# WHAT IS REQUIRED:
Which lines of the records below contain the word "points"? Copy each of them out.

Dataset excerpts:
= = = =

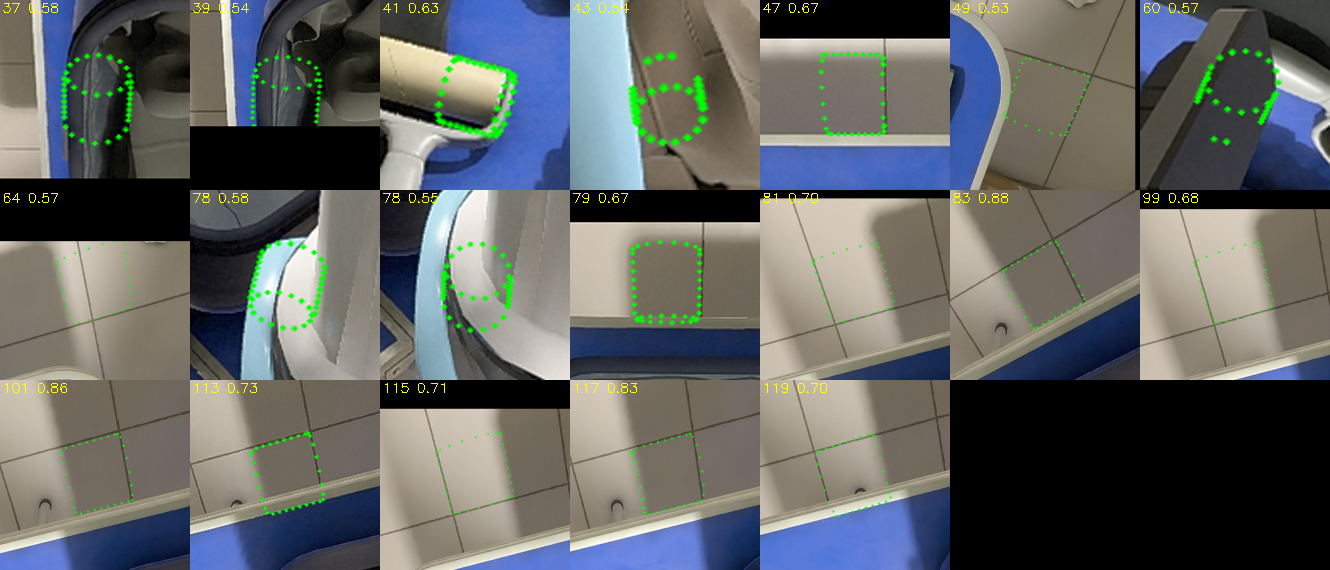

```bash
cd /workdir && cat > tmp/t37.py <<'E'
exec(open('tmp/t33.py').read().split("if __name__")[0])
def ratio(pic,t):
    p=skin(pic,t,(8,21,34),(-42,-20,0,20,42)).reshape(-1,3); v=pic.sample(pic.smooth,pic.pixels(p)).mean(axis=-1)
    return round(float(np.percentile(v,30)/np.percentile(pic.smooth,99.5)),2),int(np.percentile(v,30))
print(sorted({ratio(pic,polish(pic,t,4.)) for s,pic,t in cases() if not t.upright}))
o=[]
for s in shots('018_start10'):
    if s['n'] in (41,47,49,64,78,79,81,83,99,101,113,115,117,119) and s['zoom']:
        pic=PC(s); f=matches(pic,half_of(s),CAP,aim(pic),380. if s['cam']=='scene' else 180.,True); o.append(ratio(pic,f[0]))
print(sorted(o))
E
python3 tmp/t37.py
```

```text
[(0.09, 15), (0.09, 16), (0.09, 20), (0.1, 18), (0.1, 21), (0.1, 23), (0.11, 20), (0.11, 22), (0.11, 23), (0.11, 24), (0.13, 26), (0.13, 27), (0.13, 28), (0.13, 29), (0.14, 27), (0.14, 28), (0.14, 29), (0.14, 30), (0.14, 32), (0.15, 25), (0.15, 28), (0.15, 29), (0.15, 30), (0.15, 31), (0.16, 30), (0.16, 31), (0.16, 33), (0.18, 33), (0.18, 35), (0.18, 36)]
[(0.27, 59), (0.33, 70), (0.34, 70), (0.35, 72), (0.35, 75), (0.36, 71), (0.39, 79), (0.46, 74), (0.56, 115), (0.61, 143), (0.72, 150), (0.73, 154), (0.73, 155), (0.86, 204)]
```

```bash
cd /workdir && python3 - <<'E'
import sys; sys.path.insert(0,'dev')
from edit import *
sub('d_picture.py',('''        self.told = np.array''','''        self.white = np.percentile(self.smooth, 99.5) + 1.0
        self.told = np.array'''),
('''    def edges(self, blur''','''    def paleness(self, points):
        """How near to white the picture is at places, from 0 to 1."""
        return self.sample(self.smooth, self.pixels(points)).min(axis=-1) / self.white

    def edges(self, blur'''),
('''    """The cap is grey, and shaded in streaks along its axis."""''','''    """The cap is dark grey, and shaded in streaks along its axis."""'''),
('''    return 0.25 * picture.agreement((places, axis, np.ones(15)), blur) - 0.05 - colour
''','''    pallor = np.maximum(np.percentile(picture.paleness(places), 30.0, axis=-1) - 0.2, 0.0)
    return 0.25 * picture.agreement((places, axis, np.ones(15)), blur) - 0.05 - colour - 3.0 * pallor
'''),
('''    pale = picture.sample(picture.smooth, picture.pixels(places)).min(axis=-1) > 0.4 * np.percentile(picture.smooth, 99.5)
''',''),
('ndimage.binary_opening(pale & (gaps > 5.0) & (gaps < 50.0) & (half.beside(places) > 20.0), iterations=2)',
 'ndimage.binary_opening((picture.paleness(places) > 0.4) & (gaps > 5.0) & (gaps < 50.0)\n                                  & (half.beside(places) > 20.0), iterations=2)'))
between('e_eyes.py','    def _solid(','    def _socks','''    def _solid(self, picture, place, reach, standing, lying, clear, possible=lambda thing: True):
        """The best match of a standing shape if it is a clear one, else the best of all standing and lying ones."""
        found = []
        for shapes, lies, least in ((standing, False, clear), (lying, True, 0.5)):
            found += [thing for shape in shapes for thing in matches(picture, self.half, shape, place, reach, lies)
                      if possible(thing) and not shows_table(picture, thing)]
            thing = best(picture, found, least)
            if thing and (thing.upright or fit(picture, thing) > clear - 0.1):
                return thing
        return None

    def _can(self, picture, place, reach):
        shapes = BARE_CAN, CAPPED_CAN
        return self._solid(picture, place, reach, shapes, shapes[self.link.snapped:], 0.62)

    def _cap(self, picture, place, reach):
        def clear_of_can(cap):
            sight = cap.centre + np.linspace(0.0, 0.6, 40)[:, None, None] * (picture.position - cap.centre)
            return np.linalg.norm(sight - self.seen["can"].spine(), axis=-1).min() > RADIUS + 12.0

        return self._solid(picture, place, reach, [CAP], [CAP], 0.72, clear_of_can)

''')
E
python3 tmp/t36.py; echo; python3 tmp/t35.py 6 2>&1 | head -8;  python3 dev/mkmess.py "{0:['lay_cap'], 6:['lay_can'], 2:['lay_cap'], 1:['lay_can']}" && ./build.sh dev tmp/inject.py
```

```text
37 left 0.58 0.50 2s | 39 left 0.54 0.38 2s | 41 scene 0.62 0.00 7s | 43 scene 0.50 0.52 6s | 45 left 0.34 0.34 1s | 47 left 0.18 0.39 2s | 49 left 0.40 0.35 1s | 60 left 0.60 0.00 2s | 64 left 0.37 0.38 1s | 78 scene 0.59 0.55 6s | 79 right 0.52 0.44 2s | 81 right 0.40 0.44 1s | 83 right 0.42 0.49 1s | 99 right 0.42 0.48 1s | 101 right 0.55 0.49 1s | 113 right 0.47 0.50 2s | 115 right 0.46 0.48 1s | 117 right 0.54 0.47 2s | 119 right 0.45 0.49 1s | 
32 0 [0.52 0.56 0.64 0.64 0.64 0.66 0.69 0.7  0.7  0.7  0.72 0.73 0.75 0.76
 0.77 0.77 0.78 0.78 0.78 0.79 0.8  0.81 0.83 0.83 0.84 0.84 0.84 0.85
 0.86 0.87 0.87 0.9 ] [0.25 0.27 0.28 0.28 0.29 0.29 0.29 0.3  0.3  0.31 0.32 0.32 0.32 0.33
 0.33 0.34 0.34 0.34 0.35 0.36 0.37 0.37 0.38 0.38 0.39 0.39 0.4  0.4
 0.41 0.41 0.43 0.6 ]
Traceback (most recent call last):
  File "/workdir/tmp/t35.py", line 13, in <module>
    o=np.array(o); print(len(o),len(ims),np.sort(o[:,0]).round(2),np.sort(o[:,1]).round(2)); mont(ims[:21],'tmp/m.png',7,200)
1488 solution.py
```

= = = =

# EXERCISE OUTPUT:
('''    def edges(self, blur''','''    def paleness(self, points):
        return self.sample(self.smooth, self.pixels(points)).min(axis=-1) / self.white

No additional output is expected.